In Wild Oats stores, HBC makes up about 19% of total store sales, including sales of the chain's private-label vitamins, minerals and supplements and some private-label body care products.
"We have unique product lines, such as our Food Origins line of vitamins, that are under the Wild Oats label," Tuitele said.
ACNielsen, Schaumburg, Ill., has the numbers to back the importance of private label in HBC. An ACNielsen annual report on total sales in the United States for the 52 weeks ending Dec. 25, 2004, showed that private-label medication/remedies sales equaled $1.9 billion and private-label vitamins raked in $1.5 billion.
During the same period, a 5% decline in the grooming products category, personal soap/bath category and hair care category was met with a 26% increase in private-label grooming products, 14% growth in private-label personal soap/bath items and a 12% increase in private-label hair care.
Albertsons, Boise, Idaho, and Ahold USA, Braintree, Mass., are pushing private label in HBC. Both chains are currently revamping their own brands to be more competitive, particularly in OTC, Stern said.
Food Lion, Salisbury, N.C., has several locations with HBC near in-store pharmacies. The chain heavily promotes its private-label HBC items and manages its pharmacy and HBC as one department.
"We offer both national-branded products and Food Lion-brand HBC products, which offer our brand's quality at a lower price," said Jeff Lowrance, spokesman. "In stores with pharmacies, we tie HBC in with the pharmacy since it's such a logical and natural connection."
Too many chains miss the opportunity to relate HBC to pharmacy as complementary departments, Adler said.
"Some chains see pharmacy as just another department, like bakery or deli," she said. "The mind-set of the consumer, however, is that drug stores are where they get prescriptions filled and, while waiting, they pick up a few HBC items. More supermarkets should approach pharmacy and HBC as a single health care or health and wellness department."

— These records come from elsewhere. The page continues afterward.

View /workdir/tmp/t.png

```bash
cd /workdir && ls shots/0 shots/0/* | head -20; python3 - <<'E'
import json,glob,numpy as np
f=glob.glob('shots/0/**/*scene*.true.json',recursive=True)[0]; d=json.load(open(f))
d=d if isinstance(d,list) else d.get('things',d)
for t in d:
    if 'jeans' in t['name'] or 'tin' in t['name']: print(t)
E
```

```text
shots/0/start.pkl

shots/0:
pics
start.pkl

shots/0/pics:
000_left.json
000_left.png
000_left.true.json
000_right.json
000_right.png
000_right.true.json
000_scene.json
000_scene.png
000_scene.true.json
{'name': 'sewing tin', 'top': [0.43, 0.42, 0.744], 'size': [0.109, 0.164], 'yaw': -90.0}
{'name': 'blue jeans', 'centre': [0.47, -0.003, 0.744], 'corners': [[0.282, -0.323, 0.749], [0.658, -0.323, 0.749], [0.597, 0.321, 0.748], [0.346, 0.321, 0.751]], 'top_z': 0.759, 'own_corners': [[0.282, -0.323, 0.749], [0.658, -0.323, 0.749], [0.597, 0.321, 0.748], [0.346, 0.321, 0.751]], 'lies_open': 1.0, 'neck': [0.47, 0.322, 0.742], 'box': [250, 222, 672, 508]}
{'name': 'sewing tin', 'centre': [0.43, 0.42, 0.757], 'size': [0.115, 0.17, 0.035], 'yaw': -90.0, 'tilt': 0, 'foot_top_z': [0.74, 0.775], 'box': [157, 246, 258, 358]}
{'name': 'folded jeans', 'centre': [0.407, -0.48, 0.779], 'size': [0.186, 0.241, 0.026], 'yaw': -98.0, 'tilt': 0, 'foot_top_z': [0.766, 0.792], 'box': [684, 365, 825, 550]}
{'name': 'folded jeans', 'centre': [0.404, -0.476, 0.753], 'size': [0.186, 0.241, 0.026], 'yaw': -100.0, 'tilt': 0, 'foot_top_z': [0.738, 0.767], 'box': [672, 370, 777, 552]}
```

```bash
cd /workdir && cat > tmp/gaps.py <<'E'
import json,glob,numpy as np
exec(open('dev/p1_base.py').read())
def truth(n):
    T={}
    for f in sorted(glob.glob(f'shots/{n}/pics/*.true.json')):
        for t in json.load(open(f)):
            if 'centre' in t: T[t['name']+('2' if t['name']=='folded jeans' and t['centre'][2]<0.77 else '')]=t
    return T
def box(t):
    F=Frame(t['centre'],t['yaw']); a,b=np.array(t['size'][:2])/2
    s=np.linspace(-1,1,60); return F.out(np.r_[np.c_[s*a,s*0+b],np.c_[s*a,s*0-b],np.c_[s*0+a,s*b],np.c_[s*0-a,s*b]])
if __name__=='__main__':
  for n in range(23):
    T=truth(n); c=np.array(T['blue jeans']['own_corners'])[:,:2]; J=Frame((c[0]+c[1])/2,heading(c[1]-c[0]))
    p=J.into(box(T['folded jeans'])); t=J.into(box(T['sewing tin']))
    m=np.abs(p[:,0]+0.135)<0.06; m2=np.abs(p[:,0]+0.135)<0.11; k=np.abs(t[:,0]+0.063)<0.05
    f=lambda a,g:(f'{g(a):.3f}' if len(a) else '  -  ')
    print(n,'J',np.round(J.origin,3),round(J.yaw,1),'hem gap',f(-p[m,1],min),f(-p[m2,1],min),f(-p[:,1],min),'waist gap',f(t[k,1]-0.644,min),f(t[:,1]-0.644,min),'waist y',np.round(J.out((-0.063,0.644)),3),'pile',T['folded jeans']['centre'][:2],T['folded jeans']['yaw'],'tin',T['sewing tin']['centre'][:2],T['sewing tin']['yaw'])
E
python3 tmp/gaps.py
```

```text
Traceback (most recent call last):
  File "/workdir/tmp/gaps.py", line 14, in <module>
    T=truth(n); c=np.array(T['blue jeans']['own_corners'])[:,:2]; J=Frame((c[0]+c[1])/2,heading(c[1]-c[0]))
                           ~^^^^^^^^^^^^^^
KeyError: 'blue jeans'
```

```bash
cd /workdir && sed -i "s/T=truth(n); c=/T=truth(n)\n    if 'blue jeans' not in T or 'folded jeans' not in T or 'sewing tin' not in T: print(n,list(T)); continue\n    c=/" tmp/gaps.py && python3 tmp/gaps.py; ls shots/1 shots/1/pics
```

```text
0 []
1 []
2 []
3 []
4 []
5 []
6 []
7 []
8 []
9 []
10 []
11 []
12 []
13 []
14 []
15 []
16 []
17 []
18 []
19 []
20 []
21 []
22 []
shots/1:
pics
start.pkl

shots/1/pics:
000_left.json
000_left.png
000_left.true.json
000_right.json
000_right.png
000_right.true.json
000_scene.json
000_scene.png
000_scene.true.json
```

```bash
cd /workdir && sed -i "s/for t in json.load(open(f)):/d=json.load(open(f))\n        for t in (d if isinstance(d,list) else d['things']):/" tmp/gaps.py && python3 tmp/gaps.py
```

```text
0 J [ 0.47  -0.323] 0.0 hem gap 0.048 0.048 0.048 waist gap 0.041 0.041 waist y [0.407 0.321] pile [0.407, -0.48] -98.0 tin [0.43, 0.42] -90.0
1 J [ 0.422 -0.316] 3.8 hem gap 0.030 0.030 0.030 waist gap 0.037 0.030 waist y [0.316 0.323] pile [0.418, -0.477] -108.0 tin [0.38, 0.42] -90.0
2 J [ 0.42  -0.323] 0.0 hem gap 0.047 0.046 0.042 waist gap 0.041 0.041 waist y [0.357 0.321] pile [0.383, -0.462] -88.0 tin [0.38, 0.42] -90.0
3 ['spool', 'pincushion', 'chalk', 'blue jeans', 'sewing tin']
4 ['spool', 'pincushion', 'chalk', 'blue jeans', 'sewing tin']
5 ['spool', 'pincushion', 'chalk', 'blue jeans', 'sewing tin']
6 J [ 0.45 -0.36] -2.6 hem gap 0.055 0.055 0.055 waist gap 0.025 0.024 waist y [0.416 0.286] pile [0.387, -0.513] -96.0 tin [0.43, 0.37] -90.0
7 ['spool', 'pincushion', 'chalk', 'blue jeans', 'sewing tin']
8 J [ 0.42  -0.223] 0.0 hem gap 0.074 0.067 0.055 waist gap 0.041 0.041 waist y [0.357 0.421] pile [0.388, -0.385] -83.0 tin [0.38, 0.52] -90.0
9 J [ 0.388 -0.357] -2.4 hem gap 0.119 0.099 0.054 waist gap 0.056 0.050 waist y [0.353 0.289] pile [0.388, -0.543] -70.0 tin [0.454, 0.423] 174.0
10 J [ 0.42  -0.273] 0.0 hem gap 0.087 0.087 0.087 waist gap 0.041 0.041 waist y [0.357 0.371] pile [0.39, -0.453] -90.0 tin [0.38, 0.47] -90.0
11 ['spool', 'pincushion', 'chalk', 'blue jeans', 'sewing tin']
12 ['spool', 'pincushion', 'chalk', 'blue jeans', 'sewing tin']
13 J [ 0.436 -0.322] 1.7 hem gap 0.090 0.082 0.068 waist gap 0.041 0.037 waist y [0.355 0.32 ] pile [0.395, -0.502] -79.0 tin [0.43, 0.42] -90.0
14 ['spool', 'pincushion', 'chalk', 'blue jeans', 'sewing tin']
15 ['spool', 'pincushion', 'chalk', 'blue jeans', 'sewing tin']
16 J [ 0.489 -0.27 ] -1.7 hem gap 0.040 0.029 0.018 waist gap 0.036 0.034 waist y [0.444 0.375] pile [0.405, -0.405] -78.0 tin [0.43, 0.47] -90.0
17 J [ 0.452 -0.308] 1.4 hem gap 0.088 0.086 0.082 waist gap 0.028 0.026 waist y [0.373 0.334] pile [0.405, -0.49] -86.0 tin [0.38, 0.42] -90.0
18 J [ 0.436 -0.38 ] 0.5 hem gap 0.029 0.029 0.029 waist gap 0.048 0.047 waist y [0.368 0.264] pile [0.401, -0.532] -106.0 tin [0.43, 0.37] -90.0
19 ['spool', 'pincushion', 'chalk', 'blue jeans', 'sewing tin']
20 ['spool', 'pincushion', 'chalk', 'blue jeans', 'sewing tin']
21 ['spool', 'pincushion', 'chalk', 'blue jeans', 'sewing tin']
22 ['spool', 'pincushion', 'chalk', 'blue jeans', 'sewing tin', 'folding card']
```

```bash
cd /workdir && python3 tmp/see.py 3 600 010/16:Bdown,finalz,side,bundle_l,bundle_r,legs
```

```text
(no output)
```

Though supermarkets are concentrating on battling drug chains, mass retailers and club stores are also overhauling their HBC departments and pharmacies to better compete with other channels, including supermarkets.
Wal-Mart Stores recently opened a new prototype store in Greenville, Mich., with layout that is 'female-friendly,' according to media reports. Located in the same town where Meijer, now based in Grand Rapids, Mich., opened its first supermarket, the new Wal-Mart is open 24 hours, and has a drive-through pharmacy and a medical supplies center.
HBC Price Pressure
Mass merchants are setting the pace in HBC pricing.
"HBC items in supermarkets are usually more expensive than in mass outlets but less expensive than in drug stores," said Jim Wisner, president of Wisner Marketing Group, Libertyville, Ill. "Pricing pressure is coming from mass [outlets] and forcing supermarkets to be more price-competitive. Of course, this is a trend throughout the store, not just HBC."
Other retail outlets also pose a threat, making it even more crucial for supermarkets to establish effective game plans for their HBC and pharmacy departments.
The recent merger of Sears and Kmart will result in 25 new stores under the Sears Essentials banner, each containing a pharmacy. Even alternative outlets like Big Lots! add to the competitive environment, with an abundance of low-priced HBC items.
Wisner expects the HBC category to increase nearly 15% in the next decade due to the large portion of the population that will be 50 years old or older. These maturing consumers will likely purchase more health and wellness items as they get older, he said.
HBC product mix also will change in the coming years, and Neil Stern, partner, McMillan/Doolittle, Chicago, predicted that the upscaling of beauty and personal care is going to be the new trend.
"The categories are evolving from commodities like toothpaste to fashion items like tooth whiteners," he said. "There are big opportunities here for supermarkets to better compete, and they should take advantage of these opportunities wherever they can."